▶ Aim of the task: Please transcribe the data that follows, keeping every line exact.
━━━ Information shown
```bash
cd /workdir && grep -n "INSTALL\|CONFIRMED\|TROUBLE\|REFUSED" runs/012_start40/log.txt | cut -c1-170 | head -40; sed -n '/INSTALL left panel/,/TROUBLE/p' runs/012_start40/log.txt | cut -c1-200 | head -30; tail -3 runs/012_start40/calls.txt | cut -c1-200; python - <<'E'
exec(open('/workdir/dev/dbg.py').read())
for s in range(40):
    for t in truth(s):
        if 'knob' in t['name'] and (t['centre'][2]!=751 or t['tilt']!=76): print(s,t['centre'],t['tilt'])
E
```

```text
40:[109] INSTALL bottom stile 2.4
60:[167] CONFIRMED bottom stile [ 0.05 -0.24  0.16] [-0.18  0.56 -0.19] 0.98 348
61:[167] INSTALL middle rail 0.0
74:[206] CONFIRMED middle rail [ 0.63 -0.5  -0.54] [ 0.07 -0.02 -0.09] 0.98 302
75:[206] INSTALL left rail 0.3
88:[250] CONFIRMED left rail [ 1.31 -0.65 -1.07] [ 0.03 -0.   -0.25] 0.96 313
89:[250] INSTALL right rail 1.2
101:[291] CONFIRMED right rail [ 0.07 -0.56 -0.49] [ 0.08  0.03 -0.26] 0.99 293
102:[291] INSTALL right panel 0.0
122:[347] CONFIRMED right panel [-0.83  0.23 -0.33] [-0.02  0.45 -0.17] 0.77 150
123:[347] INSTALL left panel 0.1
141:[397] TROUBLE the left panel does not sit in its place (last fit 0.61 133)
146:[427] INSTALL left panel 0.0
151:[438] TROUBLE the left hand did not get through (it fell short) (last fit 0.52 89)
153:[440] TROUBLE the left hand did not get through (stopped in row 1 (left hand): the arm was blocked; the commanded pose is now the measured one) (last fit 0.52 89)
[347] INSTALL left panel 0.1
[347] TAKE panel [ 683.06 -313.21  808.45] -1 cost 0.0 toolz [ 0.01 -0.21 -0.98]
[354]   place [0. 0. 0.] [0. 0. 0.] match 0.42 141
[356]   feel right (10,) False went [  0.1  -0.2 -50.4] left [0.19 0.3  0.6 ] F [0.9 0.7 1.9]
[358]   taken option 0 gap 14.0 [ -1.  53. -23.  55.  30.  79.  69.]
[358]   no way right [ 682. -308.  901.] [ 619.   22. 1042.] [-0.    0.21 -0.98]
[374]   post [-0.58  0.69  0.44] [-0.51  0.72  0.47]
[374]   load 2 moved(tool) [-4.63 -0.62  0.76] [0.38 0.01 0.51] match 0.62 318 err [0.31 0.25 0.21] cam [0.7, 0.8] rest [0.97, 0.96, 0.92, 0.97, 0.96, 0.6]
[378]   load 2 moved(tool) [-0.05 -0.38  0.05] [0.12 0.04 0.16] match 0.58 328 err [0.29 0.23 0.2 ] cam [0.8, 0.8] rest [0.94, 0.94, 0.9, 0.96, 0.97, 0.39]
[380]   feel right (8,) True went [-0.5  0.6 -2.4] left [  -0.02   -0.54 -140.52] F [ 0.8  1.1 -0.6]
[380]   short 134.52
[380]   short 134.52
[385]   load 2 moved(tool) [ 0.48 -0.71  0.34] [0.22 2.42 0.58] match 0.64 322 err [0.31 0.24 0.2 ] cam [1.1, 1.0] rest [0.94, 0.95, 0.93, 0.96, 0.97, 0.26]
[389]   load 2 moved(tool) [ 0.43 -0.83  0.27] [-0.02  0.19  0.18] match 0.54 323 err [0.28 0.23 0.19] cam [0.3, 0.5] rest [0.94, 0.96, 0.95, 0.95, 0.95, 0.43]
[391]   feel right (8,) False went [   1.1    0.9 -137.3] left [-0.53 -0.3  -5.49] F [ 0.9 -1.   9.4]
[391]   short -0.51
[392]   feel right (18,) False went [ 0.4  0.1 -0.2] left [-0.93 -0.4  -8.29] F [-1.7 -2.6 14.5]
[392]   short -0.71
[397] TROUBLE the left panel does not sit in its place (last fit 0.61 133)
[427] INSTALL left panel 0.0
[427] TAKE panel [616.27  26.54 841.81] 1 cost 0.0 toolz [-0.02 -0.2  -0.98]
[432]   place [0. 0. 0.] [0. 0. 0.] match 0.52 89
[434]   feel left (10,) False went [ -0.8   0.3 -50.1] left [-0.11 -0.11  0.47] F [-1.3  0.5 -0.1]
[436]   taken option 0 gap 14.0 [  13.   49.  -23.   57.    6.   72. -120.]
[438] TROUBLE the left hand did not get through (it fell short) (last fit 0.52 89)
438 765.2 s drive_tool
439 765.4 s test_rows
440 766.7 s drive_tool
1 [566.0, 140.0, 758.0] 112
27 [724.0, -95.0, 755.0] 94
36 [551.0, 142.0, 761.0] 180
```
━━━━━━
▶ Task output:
```bash
cd /workdir && grep -n "INSTALL\|CONFIRMED\|TROUBLE\|REFUSED" runs/012_start40/log.txt | cut -c1-170 | head -40; sed -n '/INSTALL left panel/,/TROUBLE/p' runs/012_start40/log.txt | cut -c1-200 | head -30; tail -3 runs/012_start40/calls.txt | cut -c1-200; python - <<'E'
exec(open('/workdir/dev/dbg.py').read())
for s in range(40):
    for t in truth(s):
        if 'knob' in t['name'] and (t['centre'][2]!=751 or t['tilt']!=76): print(s,t['centre'],t['tilt'])
E
```

```text
40:[109] INSTALL bottom stile 2.4
60:[167] CONFIRMED bottom stile [ 0.05 -0.24  0.16] [-0.18  0.56 -0.19] 0.98 348
61:[167] INSTALL middle rail 0.0
74:[206] CONFIRMED middle rail [ 0.63 -0.5  -0.54] [ 0.07 -0.02 -0.09] 0.98 302
75:[206] INSTALL left rail 0.3
88:[250] CONFIRMED left rail [ 1.31 -0.65 -1.07] [ 0.03 -0.   -0.25] 0.96 313
89:[250] INSTALL right rail 1.2
101:[291] CONFIRMED right rail [ 0.07 -0.56 -0.49] [ 0.08  0.03 -0.26] 0.99 293
102:[291] INSTALL right panel 0.0
122:[347] CONFIRMED right panel [-0.83  0.23 -0.33] [-0.02  0.45 -0.17] 0.77 150
123:[347] INSTALL left panel 0.1
141:[397] TROUBLE the left panel does not sit in its place (last fit 0.61 133)
146:[427] INSTALL left panel 0.0
151:[438] TROUBLE the left hand did not get through (it fell short) (last fit 0.52 89)
153:[440] TROUBLE the left hand did not get through (stopped in row 1 (left hand): the arm was blocked; the commanded pose is now the measured one) (last fit 0.52 89)
[347] INSTALL left panel 0.1
[347] TAKE panel [ 683.06 -313.21  808.45] -1 cost 0.0 toolz [ 0.01 -0.21 -0.98]
[354]   place [0. 0. 0.] [0. 0. 0.] match 0.42 141
[356]   feel right (10,) False went [  0.1  -0.2 -50.4] left [0.19 0.3  0.6 ] F [0.9 0.7 1.9]
[358]   taken option 0 gap 14.0 [ -1.  53. -23.  55.  30.  79.  69.]
[358]   no way right [ 682. -308.  901.] [ 619.   22. 1042.] [-0.    0.21 -0.98]
[374]   post [-0.58  0.69  0.44] [-0.51  0.72  0.47]
[374]   load 2 moved(tool) [-4.63 -0.62  0.76] [0.38 0.01 0.51] match 0.62 318 err [0.31 0.25 0.21] cam [0.7, 0.8] rest [0.97, 0.96, 0.92, 0.97, 0.96, 0.6]
[378]   load 2 moved(tool) [-0.05 -0.38  0.05] [0.12 0.04 0.16] match 0.58 328 err [0.29 0.23 0.2 ] cam [0.8, 0.8] rest [0.94, 0.94, 0.9, 0.96, 0.97, 0.39]
[380]   feel right (8,) True went [-0.5  0.6 -2.4] left [  -0.02   -0.54 -140.52] F [ 0.8  1.1 -0.6]
[380]   short 134.52
[380]   short 134.52
[385]   load 2 moved(tool) [ 0.48 -0.71  0.34] [0.22 2.42 0.58] match 0.64 322 err [0.31 0.24 0.2 ] cam [1.1, 1.0] rest [0.94, 0.95, 0.93, 0.96, 0.97, 0.26]
[389]   load 2 moved(tool) [ 0.43 -0.83  0.27] [-0.02  0.19  0.18] match 0.54 323 err [0.28 0.23 0.19] cam [0.3, 0.5] rest [0.94, 0.96, 0.95, 0.95, 0.95, 0.43]
[391]   feel right (8,) False went [   1.1    0.9 -137.3] left [-0.53 -0.3  -5.49] F [ 0.9 -1.   9.4]
[391]   short -0.51
[392]   feel right (18,) False went [ 0.4  0.1 -0.2] left [-0.93 -0.4  -8.29] F [-1.7 -2.6 14.5]
[392]   short -0.71
[397] TROUBLE the left panel does not sit in its place (last fit 0.61 133)
[427] INSTALL left panel 0.0
[427] TAKE panel [616.27  26.54 841.81] 1 cost 0.0 toolz [-0.02 -0.2  -0.98]
[432]   place [0. 0. 0.] [0. 0. 0.] match 0.52 89
[434]   feel left (10,) False went [ -0.8   0.3 -50.1] left [-0.11 -0.11  0.47] F [-1.3  0.5 -0.1]
[436]   taken option 0 gap 14.0 [  13.   49.  -23.   57.    6.   72. -120.]
[438] TROUBLE the left hand did not get through (it fell short) (last fit 0.52 89)
438 765.2 s drive_tool
439 765.4 s test_rows
440 766.7 s drive_tool
1 [566.0, 140.0, 758.0] 112
27 [724.0, -95.0, 755.0] 94
36 [551.0, 142.0, 761.0] 180
```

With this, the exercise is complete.